The bamboo along the Ia Drang was as thick as it had looked from the air, but our aerial surveillance had caused one miscalculation. What had looked like a series of trails beaten into the river bank, indicating fords, held the prints of tiger paws and deer hoofs. Animals had used those approaches for watering places. The river was swift and deep, and they just didn’t pan out as ambush sites.
We fought our way through bamboo and thorns. The sun was waning and there was a feeling of some trepidation as we climbed into a deep gully leading to the river, followed it down and once more found that it wasn’t a crossing site.

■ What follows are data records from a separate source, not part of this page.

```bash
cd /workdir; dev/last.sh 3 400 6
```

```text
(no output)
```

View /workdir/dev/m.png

“We will go up the bank until just before dark,” Oliver said during a halt. “Then we’ll set up a perimeter and sweat it out. There is a crossing east of us, all right, but it’s too far away.
“Knowlen and his bunch are on a trail at the river right over on the border right now,” he said. “If we don’t find one in 30 minutes, we’re out of the ambush business.”
It was very rugged walking along the river. We made only slow progress because it wasn’t healthy to make too much noise and our scouts had to pick paths we could follow without using machetes. The platoon was sweaty and thorn-scarred when the sun went down. We had finally found a trail along the river, however.
“This is it. We aren’t going to thrash around in the dark,” Oliver said.
Our position was in a semi-circle, both ends of the arc hard on the Ia Drang. I got a big tree allocated as my portion of the line, and I could sit against it and look at the other bank of the river.
There seemed to be a trail a few yards in from the brush screen over there. I spotted it just at last light and crawled over and told Oliver. (He had appropriated another big tree for his command post in the center of the semicircle.)
“I wish we were over there,” he said. “The only problem is, it would amount to suicide. We’d never get across this river if we made a hit over there. We have to get back to the base, if we don’t intend to settle down in this part of the country and farm or something.”
He explained the defense setup, which was really an ambush put out at a second-best location and almost a duplicate of the one which Capt. Knowlen’s platoon was operating at what now looked like the choice spot for business. This ford was about 1,000 yards from us. The patrol base, our ambush and Knowlen’s described a triangle with the apex -- the patrol base -- aimed at Chu Pong Mountain three miles away.
“We have ten claymore mines set out along the trail,” Oliver said. “Eight of them aim directly into it, covering about 80 meters of the trail. I think it is just a game trail, but you never know.
“There is a four-man security team on each end of the perimeter, just to your right over there, with a claymore aimed up and down the trail,” he continued. “I’ll set off the first one right into the center of any column moving along the trail. The others go on that signal.
“We shoot and grenade on through then and rendezvous down at that gully we crossed,” he said. “Everybody can find that thing just be moving along the river. The password is any two numbers which add up to nine, for the 9th Cavalry.
“You keep your eye on the river,” Oliver ordered. “There may be some sampan traffic. Anything here is our enemy.”
SP4 Chester came by then, collecting canteens to fill from the Ia Drang. I eased away from the command post with him and we crawled down to the river.
It was fast, clear and cold water, and we filled up two canteens for everybody. I put iodine tablets into mine and noticed how noisy the night was along the river as I went back to my tree and laid out ammunition, grenades and worries in a row so any of the three could be found in the darkness.